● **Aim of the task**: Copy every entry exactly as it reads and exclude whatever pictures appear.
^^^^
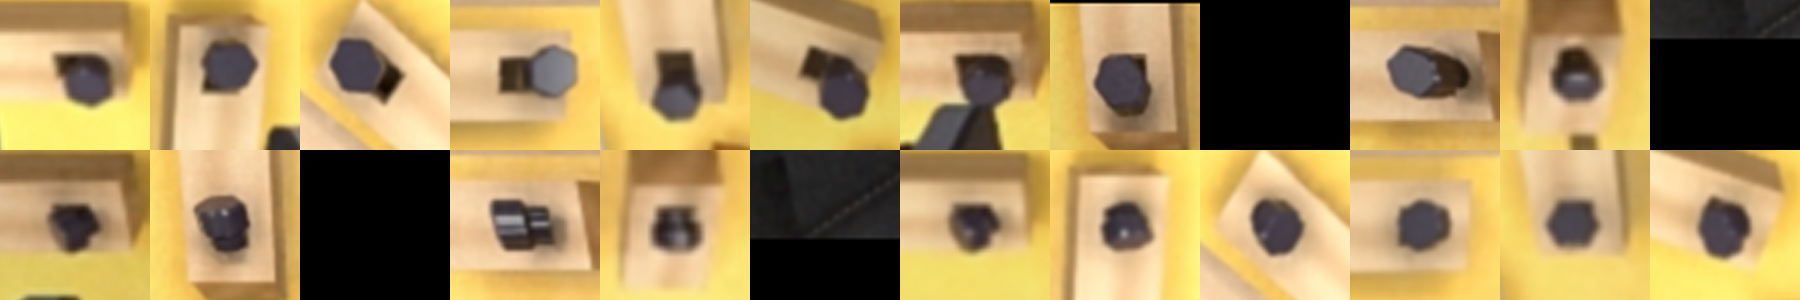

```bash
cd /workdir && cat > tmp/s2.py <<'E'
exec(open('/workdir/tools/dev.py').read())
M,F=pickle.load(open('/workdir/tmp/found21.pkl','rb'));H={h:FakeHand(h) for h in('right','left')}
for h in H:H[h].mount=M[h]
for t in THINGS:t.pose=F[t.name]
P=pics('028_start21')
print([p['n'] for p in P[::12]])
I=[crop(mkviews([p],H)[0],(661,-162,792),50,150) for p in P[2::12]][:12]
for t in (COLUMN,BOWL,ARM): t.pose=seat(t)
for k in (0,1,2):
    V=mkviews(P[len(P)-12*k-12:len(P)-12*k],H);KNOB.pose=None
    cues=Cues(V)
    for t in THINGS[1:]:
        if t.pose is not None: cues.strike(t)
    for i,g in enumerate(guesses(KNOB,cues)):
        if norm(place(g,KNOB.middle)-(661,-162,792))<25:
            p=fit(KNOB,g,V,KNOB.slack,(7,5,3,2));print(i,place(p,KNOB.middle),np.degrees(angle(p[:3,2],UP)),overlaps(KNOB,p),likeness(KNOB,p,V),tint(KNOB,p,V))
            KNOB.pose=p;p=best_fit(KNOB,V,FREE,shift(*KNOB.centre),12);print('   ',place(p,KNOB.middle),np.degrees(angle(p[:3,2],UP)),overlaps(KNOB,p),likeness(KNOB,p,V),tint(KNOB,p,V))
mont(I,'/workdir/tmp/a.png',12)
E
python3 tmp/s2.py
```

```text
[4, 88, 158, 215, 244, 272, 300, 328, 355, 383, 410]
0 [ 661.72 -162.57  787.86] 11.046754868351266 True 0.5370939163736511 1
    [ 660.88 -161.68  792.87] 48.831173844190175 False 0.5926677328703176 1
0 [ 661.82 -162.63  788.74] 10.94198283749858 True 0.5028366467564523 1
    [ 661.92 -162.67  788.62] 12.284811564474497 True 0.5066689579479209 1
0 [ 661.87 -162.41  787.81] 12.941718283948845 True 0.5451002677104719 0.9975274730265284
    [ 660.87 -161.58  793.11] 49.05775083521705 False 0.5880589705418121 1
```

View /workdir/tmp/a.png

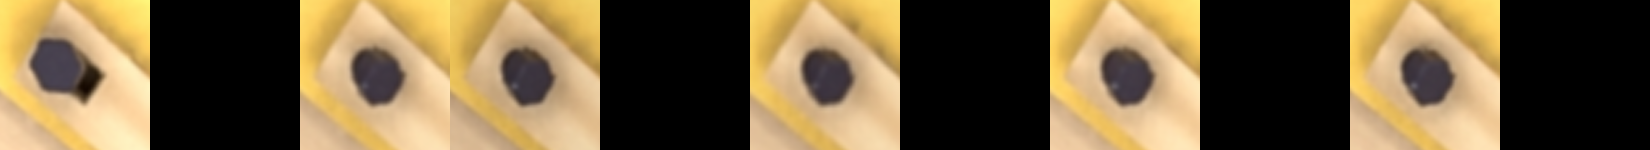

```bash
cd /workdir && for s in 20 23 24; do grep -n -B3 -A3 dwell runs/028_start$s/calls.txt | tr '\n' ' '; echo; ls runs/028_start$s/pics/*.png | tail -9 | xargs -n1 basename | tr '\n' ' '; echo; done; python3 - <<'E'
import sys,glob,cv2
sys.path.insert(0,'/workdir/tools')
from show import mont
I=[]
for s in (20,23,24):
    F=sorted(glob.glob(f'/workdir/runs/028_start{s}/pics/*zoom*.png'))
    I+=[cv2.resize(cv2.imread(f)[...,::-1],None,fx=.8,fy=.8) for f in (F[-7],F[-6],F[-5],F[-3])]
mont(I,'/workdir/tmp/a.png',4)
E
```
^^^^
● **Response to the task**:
```bash
cd /workdir && cat > tmp/s2.py <<'E'
exec(open('/workdir/tools/dev.py').read())
M,F=pickle.load(open('/workdir/tmp/found21.pkl','rb'));H={h:FakeHand(h) for h in('right','left')}
for h in H:H[h].mount=M[h]
for t in THINGS:t.pose=F[t.name]
P=pics('028_start21')
print([p['n'] for p in P[::12]])
I=[crop(mkviews([p],H)[0],(661,-162,792),50,150) for p in P[2::12]][:12]
for t in (COLUMN,BOWL,ARM): t.pose=seat(t)
for k in (0,1,2):
    V=mkviews(P[len(P)-12*k-12:len(P)-12*k],H);KNOB.pose=None
    cues=Cues(V)
    for t in THINGS[1:]:
        if t.pose is not None: cues.strike(t)
    for i,g in enumerate(guesses(KNOB,cues)):
        if norm(place(g,KNOB.middle)-(661,-162,792))<25:
            p=fit(KNOB,g,V,KNOB.slack,(7,5,3,2));print(i,place(p,KNOB.middle),np.degrees(angle(p[:3,2],UP)),overlaps(KNOB,p),likeness(KNOB,p,V),tint(KNOB,p,V))
            KNOB.pose=p;p=best_fit(KNOB,V,FREE,shift(*KNOB.centre),12);print('   ',place(p,KNOB.middle),np.degrees(angle(p[:3,2],UP)),overlaps(KNOB,p),likeness(KNOB,p,V),tint(KNOB,p,V))
mont(I,'/workdir/tmp/a.png',12)
E
python3 tmp/s2.py
```

```text
[4, 88, 158, 215, 244, 272, 300, 328, 355, 383, 410]
0 [ 661.72 -162.57  787.86] 11.046754868351266 True 0.5370939163736511 1
    [ 660.88 -161.68  792.87] 48.831173844190175 False 0.5926677328703176 1
0 [ 661.82 -162.63  788.74] 10.94198283749858 True 0.5028366467564523 1
    [ 661.92 -162.67  788.62] 12.284811564474497 True 0.5066689579479209 1
0 [ 661.87 -162.41  787.81] 12.941718283948845 True 0.5451002677104719 0.9975274730265284
    [ 660.87 -161.58  793.11] 49.05775083521705 False 0.5880589705418121 1
```

View /workdir/tmp/a.png


```bash
cd /workdir && for s in 20 23 24; do grep -n -B3 -A3 dwell runs/028_start$s/calls.txt | tr '\n' ' '; echo; ls runs/028_start$s/pics/*.png | tail -9 | xargs -n1 basename | tr '\n' ' '; echo; done; python3 - <<'E'
import sys,glob,cv2
sys.path.insert(0,'/workdir/tools')
from show import mont
I=[]
for s in (20,23,24):
    F=sorted(glob.glob(f'/workdir/runs/028_start{s}/pics/*zoom*.png'))
    I+=[cv2.resize(cv2.imread(f)[...,::-1],None,fx=.8,fy=.8) for f in (F[-7],F[-6],F[-5],F[-3])]
mont(I,'/workdir/tmp/a.png',4)
E
```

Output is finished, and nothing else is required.